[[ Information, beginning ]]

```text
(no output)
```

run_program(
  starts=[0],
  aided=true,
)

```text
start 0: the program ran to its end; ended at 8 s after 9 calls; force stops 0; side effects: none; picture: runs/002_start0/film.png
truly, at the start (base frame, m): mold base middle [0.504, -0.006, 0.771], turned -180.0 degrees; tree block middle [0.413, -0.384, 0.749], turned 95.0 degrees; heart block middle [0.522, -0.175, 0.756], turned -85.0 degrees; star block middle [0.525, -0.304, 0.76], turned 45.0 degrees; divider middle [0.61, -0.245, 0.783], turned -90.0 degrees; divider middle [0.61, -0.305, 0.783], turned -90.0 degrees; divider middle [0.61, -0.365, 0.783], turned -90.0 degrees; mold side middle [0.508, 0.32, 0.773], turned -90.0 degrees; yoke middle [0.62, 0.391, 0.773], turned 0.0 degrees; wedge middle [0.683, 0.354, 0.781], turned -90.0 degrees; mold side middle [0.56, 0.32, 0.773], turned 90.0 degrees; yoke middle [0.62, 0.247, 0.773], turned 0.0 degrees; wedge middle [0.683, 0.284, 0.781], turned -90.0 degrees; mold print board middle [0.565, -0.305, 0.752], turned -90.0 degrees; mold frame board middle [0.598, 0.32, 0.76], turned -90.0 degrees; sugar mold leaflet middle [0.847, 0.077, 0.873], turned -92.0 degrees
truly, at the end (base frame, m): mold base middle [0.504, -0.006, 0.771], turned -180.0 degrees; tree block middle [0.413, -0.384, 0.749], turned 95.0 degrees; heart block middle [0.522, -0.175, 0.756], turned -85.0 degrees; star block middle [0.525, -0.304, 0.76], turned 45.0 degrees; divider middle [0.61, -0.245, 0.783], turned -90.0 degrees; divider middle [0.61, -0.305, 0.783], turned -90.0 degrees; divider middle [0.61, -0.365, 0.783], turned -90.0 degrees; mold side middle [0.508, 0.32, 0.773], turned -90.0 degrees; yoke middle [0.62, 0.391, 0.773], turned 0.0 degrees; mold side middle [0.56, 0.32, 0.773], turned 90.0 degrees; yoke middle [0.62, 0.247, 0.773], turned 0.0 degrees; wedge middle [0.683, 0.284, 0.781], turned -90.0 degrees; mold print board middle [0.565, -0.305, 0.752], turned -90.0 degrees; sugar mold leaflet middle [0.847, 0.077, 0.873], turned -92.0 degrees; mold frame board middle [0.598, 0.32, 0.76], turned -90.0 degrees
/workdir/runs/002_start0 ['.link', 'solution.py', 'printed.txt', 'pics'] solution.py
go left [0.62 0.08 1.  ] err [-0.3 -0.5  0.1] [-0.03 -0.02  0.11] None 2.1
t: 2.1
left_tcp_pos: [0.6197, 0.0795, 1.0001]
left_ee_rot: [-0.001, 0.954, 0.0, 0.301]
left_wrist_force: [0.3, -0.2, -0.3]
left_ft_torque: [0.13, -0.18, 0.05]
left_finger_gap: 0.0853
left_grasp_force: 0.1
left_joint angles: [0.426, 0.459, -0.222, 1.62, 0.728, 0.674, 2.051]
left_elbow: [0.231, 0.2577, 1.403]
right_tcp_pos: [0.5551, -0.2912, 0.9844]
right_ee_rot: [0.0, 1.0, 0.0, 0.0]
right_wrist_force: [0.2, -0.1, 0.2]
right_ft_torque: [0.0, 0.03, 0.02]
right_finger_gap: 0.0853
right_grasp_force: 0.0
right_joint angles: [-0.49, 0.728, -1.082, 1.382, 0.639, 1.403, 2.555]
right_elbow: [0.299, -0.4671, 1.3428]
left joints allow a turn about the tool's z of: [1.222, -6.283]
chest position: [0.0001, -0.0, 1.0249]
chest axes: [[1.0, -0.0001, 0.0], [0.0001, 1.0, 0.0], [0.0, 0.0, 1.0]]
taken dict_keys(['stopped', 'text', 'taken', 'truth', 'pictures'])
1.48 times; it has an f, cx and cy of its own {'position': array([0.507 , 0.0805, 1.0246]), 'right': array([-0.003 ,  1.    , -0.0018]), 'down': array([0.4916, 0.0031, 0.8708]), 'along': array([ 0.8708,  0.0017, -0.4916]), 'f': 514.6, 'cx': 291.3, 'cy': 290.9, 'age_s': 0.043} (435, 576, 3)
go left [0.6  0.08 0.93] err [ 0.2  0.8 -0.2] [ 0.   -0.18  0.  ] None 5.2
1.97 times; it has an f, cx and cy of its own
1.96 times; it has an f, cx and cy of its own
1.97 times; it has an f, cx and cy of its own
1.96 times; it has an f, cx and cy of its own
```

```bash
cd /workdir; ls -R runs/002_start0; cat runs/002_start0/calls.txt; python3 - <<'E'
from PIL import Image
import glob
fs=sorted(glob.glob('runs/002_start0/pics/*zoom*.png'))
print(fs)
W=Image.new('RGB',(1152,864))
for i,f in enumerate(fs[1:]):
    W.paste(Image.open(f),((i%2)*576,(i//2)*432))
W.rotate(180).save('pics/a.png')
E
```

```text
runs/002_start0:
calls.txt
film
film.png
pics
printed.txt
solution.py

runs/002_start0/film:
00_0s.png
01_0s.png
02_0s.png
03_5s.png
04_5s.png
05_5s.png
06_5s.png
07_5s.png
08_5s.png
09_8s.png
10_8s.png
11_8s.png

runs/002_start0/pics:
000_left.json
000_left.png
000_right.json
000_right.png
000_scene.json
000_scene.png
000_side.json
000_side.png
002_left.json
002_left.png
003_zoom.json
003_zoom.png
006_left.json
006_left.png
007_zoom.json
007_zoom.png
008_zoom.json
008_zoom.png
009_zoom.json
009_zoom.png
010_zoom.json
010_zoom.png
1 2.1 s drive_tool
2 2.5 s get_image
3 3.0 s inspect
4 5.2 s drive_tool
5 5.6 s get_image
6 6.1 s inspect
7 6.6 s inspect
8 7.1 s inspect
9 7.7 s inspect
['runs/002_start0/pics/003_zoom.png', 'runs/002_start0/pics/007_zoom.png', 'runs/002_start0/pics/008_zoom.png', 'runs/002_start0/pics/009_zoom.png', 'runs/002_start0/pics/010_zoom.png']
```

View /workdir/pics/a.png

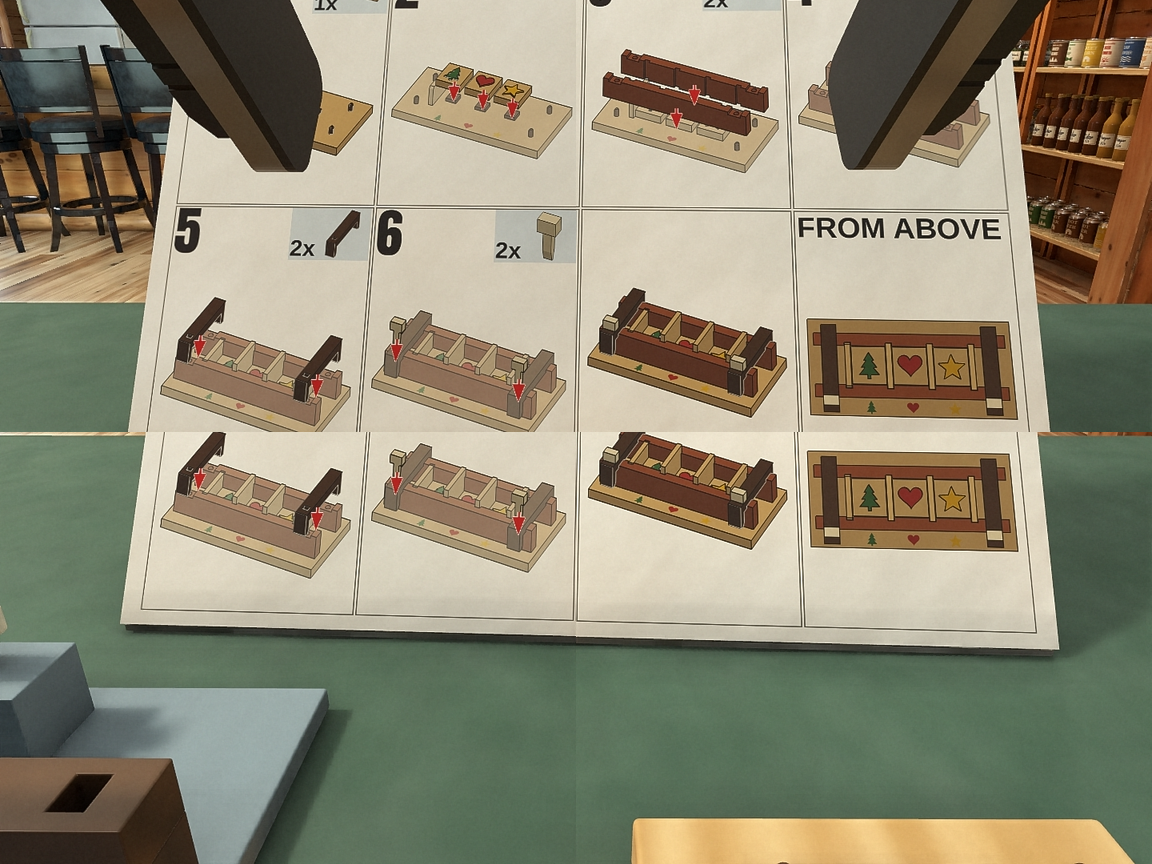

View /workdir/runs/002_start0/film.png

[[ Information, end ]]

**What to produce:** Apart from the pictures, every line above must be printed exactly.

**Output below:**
```text
(no output)
```

run_program(
  starts=[0],
  aided=true,
)

```text
start 0: the program ran to its end; ended at 8 s after 9 calls; force stops 0; side effects: none; picture: runs/002_start0/film.png
truly, at the start (base frame, m): mold base middle [0.504, -0.006, 0.771], turned -180.0 degrees; tree block middle [0.413, -0.384, 0.749], turned 95.0 degrees; heart block middle [0.522, -0.175, 0.756], turned -85.0 degrees; star block middle [0.525, -0.304, 0.76], turned 45.0 degrees; divider middle [0.61, -0.245, 0.783], turned -90.0 degrees; divider middle [0.61, -0.305, 0.783], turned -90.0 degrees; divider middle [0.61, -0.365, 0.783], turned -90.0 degrees; mold side middle [0.508, 0.32, 0.773], turned -90.0 degrees; yoke middle [0.62, 0.391, 0.773], turned 0.0 degrees; wedge middle [0.683, 0.354, 0.781], turned -90.0 degrees; mold side middle [0.56, 0.32, 0.773], turned 90.0 degrees; yoke middle [0.62, 0.247, 0.773], turned 0.0 degrees; wedge middle [0.683, 0.284, 0.781], turned -90.0 degrees; mold print board middle [0.565, -0.305, 0.752], turned -90.0 degrees; mold frame board middle [0.598, 0.32, 0.76], turned -90.0 degrees; sugar mold leaflet middle [0.847, 0.077, 0.873], turned -92.0 degrees
truly, at the end (base frame, m): mold base middle [0.504, -0.006, 0.771], turned -180.0 degrees; tree block middle [0.413, -0.384, 0.749], turned 95.0 degrees; heart block middle [0.522, -0.175, 0.756], turned -85.0 degrees; star block middle [0.525, -0.304, 0.76], turned 45.0 degrees; divider middle [0.61, -0.245, 0.783], turned -90.0 degrees; divider middle [0.61, -0.305, 0.783], turned -90.0 degrees; divider middle [0.61, -0.365, 0.783], turned -90.0 degrees; mold side middle [0.508, 0.32, 0.773], turned -90.0 degrees; yoke middle [0.62, 0.391, 0.773], turned 0.0 degrees; mold side middle [0.56, 0.32, 0.773], turned 90.0 degrees; yoke middle [0.62, 0.247, 0.773], turned 0.0 degrees; wedge middle [0.683, 0.284, 0.781], turned -90.0 degrees; mold print board middle [0.565, -0.305, 0.752], turned -90.0 degrees; sugar mold leaflet middle [0.847, 0.077, 0.873], turned -92.0 degrees; mold frame board middle [0.598, 0.32, 0.76], turned -90.0 degrees
/workdir/runs/002_start0 ['.link', 'solution.py', 'printed.txt', 'pics'] solution.py
go left [0.62 0.08 1.  ] err [-0.3 -0.5  0.1] [-0.03 -0.02  0.11] None 2.1
t: 2.1
left_tcp_pos: [0.6197, 0.0795, 1.0001]
left_ee_rot: [-0.001, 0.954, 0.0, 0.301]
left_wrist_force: [0.3, -0.2, -0.3]
left_ft_torque: [0.13, -0.18, 0.05]
left_finger_gap: 0.0853
left_grasp_force: 0.1
left_joint angles: [0.426, 0.459, -0.222, 1.62, 0.728, 0.674, 2.051]
left_elbow: [0.231, 0.2577, 1.403]
right_tcp_pos: [0.5551, -0.2912, 0.9844]
right_ee_rot: [0.0, 1.0, 0.0, 0.0]
right_wrist_force: [0.2, -0.1, 0.2]
right_ft_torque: [0.0, 0.03, 0.02]
right_finger_gap: 0.0853
right_grasp_force: 0.0
right_joint angles: [-0.49, 0.728, -1.082, 1.382, 0.639, 1.403, 2.555]
right_elbow: [0.299, -0.4671, 1.3428]
left joints allow a turn about the tool's z of: [1.222, -6.283]
chest position: [0.0001, -0.0, 1.0249]
chest axes: [[1.0, -0.0001, 0.0], [0.0001, 1.0, 0.0], [0.0, 0.0, 1.0]]
taken dict_keys(['stopped', 'text', 'taken', 'truth', 'pictures'])
1.48 times; it has an f, cx and cy of its own {'position': array([0.507 , 0.0805, 1.0246]), 'right': array([-0.003 ,  1.    , -0.0018]), 'down': array([0.4916, 0.0031, 0.8708]), 'along': array([ 0.8708,  0.0017, -0.4916]), 'f': 514.6, 'cx': 291.3, 'cy': 290.9, 'age_s': 0.043} (435, 576, 3)
go left [0.6  0.08 0.93] err [ 0.2  0.8 -0.2] [ 0.   -0.18  0.  ] None 5.2
1.97 times; it has an f, cx and cy of its own
1.96 times; it has an f, cx and cy of its own
1.97 times; it has an f, cx and cy of its own
1.96 times; it has an f, cx and cy of its own
```

```bash
cd /workdir; ls -R runs/002_start0; cat runs/002_start0/calls.txt; python3 - <<'E'
from PIL import Image
import glob
fs=sorted(glob.glob('runs/002_start0/pics/*zoom*.png'))
print(fs)
W=Image.new('RGB',(1152,864))
for i,f in enumerate(fs[1:]):
    W.paste(Image.open(f),((i%2)*576,(i//2)*432))
W.rotate(180).save('pics/a.png')
E
```

```text
runs/002_start0:
calls.txt
film
film.png
pics
printed.txt
solution.py

runs/002_start0/film:
00_0s.png
01_0s.png
02_0s.png
03_5s.png
04_5s.png
05_5s.png
06_5s.png
07_5s.png
08_5s.png
09_8s.png
10_8s.png
11_8s.png

runs/002_start0/pics:
000_left.json
000_left.png
000_right.json
000_right.png
000_scene.json
000_scene.png
000_side.json
000_side.png
002_left.json
002_left.png
003_zoom.json
003_zoom.png
006_left.json
006_left.png
007_zoom.json
007_zoom.png
008_zoom.json
008_zoom.png
009_zoom.json
009_zoom.png
010_zoom.json
010_zoom.png
1 2.1 s drive_tool
2 2.5 s get_image
3 3.0 s inspect
4 5.2 s drive_tool
5 5.6 s get_image
6 6.1 s inspect
7 6.6 s inspect
8 7.1 s inspect
9 7.7 s inspect
['runs/002_start0/pics/003_zoom.png', 'runs/002_start0/pics/007_zoom.png', 'runs/002_start0/pics/008_zoom.png', 'runs/002_start0/pics/009_zoom.png', 'runs/002_start0/pics/010_zoom.png']
```

View /workdir/pics/a.png


View /workdir/runs/002_start0/film.png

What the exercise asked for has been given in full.